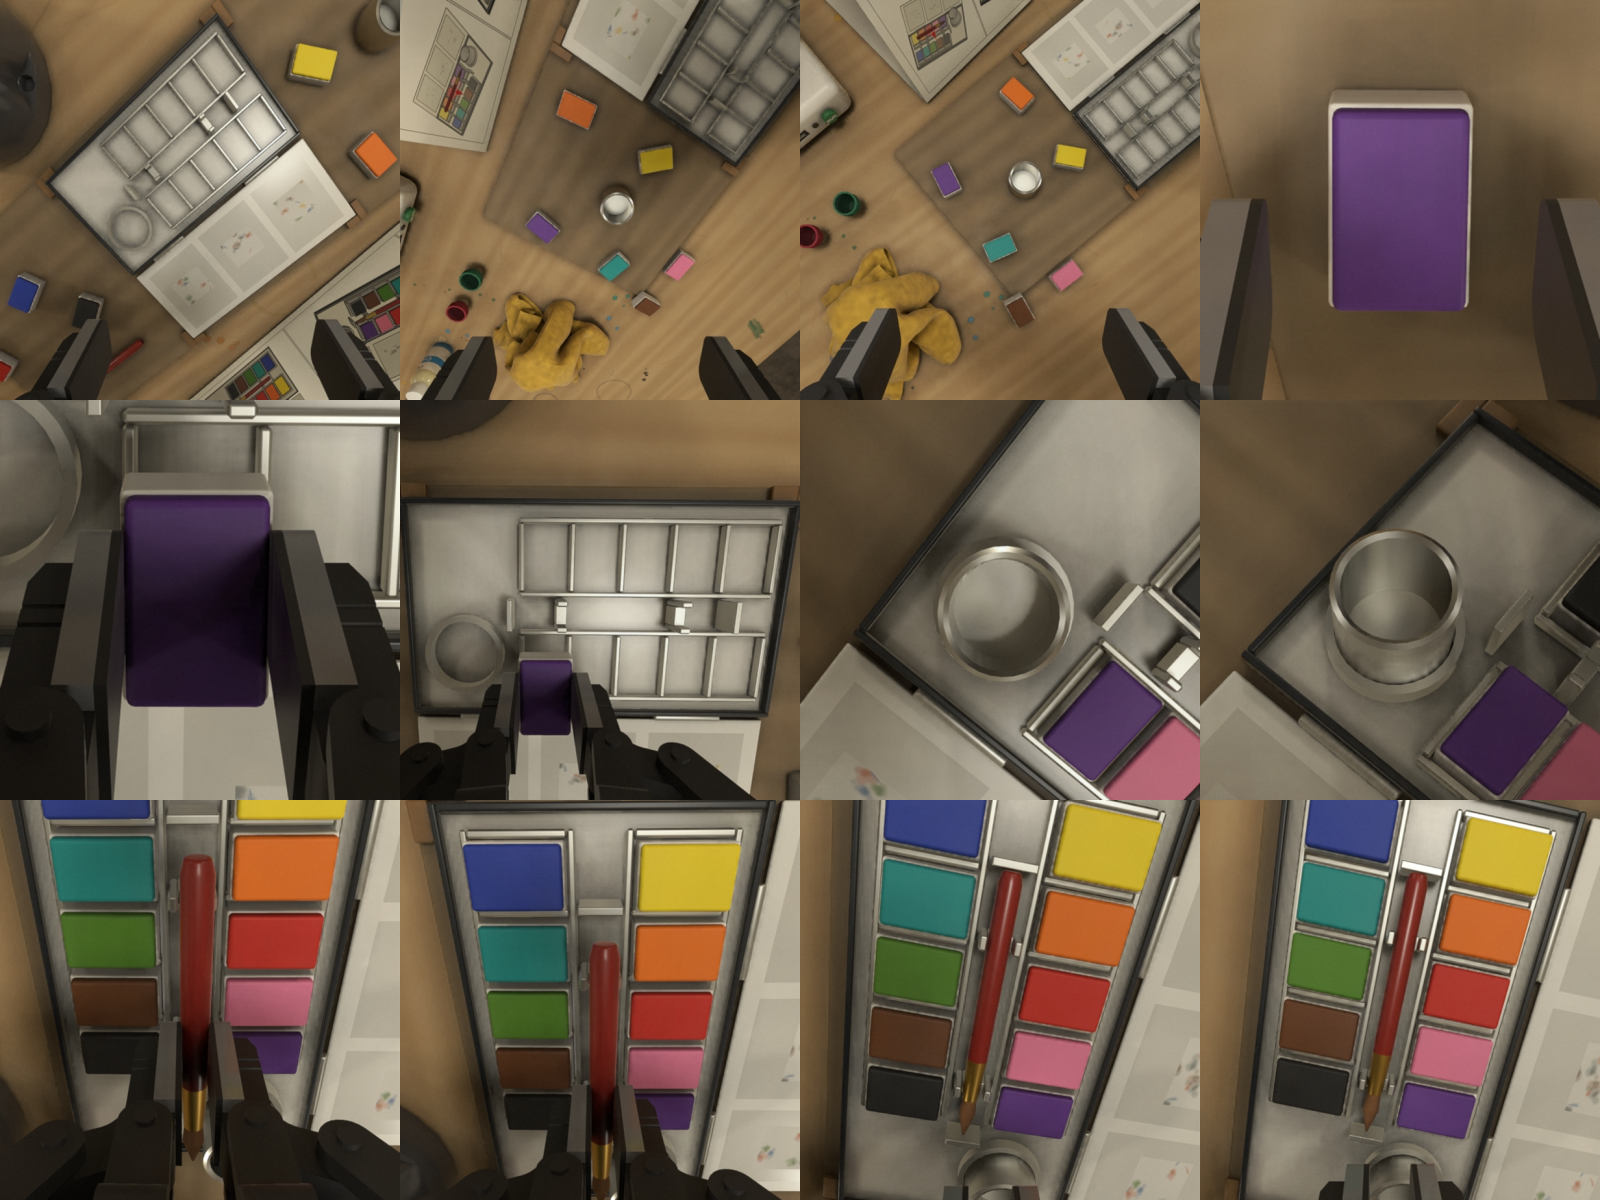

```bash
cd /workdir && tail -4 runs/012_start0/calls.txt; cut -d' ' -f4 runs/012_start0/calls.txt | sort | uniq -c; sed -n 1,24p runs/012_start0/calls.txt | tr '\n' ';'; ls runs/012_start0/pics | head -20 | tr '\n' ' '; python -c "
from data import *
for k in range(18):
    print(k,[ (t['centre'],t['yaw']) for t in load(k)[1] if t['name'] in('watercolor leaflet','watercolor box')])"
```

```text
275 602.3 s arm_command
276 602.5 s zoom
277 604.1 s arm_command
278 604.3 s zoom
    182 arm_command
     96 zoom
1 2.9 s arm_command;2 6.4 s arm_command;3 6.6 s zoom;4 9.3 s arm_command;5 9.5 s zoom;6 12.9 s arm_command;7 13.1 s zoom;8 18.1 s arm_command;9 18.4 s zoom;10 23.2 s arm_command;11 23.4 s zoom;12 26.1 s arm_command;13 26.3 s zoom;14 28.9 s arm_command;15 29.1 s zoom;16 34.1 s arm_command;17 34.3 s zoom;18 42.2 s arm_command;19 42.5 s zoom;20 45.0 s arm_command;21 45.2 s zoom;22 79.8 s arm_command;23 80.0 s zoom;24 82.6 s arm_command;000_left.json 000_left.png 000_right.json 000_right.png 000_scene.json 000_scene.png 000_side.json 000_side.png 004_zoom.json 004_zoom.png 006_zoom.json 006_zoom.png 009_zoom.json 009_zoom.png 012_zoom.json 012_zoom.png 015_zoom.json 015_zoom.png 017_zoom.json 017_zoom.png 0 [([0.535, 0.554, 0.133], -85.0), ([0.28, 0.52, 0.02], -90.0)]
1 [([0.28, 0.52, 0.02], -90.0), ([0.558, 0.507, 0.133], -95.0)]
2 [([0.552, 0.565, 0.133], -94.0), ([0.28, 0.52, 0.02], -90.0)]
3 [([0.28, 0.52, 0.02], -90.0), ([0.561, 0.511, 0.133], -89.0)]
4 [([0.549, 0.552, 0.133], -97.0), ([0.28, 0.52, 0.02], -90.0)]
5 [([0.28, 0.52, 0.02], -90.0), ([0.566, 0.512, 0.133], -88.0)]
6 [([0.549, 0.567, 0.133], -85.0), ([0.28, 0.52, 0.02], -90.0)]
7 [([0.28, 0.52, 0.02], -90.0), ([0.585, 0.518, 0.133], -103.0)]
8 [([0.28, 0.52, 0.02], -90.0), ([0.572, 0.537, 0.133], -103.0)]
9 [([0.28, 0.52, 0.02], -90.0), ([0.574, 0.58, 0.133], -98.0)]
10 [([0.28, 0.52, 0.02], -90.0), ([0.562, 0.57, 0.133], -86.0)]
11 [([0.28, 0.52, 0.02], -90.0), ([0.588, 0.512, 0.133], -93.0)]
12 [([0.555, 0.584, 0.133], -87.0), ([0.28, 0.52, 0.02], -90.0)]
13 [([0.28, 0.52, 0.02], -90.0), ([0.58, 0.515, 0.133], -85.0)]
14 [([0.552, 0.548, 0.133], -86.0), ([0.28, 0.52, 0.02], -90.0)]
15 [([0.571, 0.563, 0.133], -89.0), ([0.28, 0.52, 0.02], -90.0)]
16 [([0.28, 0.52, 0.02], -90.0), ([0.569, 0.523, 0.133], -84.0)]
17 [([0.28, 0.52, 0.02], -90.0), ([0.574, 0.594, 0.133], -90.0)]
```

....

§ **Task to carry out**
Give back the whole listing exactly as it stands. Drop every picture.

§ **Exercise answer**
```bash
cd /workdir && tail -4 runs/012_start0/calls.txt; cut -d' ' -f4 runs/012_start0/calls.txt | sort | uniq -c; sed -n 1,24p runs/012_start0/calls.txt | tr '\n' ';'; ls runs/012_start0/pics | head -20 | tr '\n' ' '; python -c "
from data import *
for k in range(18):
    print(k,[ (t['centre'],t['yaw']) for t in load(k)[1] if t['name'] in('watercolor leaflet','watercolor box')])"
```

```text
275 602.3 s arm_command
276 602.5 s zoom
277 604.1 s arm_command
278 604.3 s zoom
    182 arm_command
     96 zoom
1 2.9 s arm_command;2 6.4 s arm_command;3 6.6 s zoom;4 9.3 s arm_command;5 9.5 s zoom;6 12.9 s arm_command;7 13.1 s zoom;8 18.1 s arm_command;9 18.4 s zoom;10 23.2 s arm_command;11 23.4 s zoom;12 26.1 s arm_command;13 26.3 s zoom;14 28.9 s arm_command;15 29.1 s zoom;16 34.1 s arm_command;17 34.3 s zoom;18 42.2 s arm_command;19 42.5 s zoom;20 45.0 s arm_command;21 45.2 s zoom;22 79.8 s arm_command;23 80.0 s zoom;24 82.6 s arm_command;000_left.json 000_left.png 000_right.json 000_right.png 000_scene.json 000_scene.png 000_side.json 000_side.png 004_zoom.json 004_zoom.png 006_zoom.json 006_zoom.png 009_zoom.json 009_zoom.png 012_zoom.json 012_zoom.png 015_zoom.json 015_zoom.png 017_zoom.json 017_zoom.png 0 [([0.535, 0.554, 0.133], -85.0), ([0.28, 0.52, 0.02], -90.0)]
1 [([0.28, 0.52, 0.02], -90.0), ([0.558, 0.507, 0.133], -95.0)]
2 [([0.552, 0.565, 0.133], -94.0), ([0.28, 0.52, 0.02], -90.0)]
3 [([0.28, 0.52, 0.02], -90.0), ([0.561, 0.511, 0.133], -89.0)]
4 [([0.549, 0.552, 0.133], -97.0), ([0.28, 0.52, 0.02], -90.0)]
5 [([0.28, 0.52, 0.02], -90.0), ([0.566, 0.512, 0.133], -88.0)]
6 [([0.549, 0.567, 0.133], -85.0), ([0.28, 0.52, 0.02], -90.0)]
7 [([0.28, 0.52, 0.02], -90.0), ([0.585, 0.518, 0.133], -103.0)]
8 [([0.28, 0.52, 0.02], -90.0), ([0.572, 0.537, 0.133], -103.0)]
9 [([0.28, 0.52, 0.02], -90.0), ([0.574, 0.58, 0.133], -98.0)]
10 [([0.28, 0.52, 0.02], -90.0), ([0.562, 0.57, 0.133], -86.0)]
11 [([0.28, 0.52, 0.02], -90.0), ([0.588, 0.512, 0.133], -93.0)]
12 [([0.555, 0.584, 0.133], -87.0), ([0.28, 0.52, 0.02], -90.0)]
13 [([0.28, 0.52, 0.02], -90.0), ([0.58, 0.515, 0.133], -85.0)]
14 [([0.552, 0.548, 0.133], -86.0), ([0.28, 0.52, 0.02], -90.0)]
15 [([0.571, 0.563, 0.133], -89.0), ([0.28, 0.52, 0.02], -90.0)]
16 [([0.28, 0.52, 0.02], -90.0), ([0.569, 0.523, 0.133], -84.0)]
17 [([0.28, 0.52, 0.02], -90.0), ([0.574, 0.594, 0.133], -90.0)]
```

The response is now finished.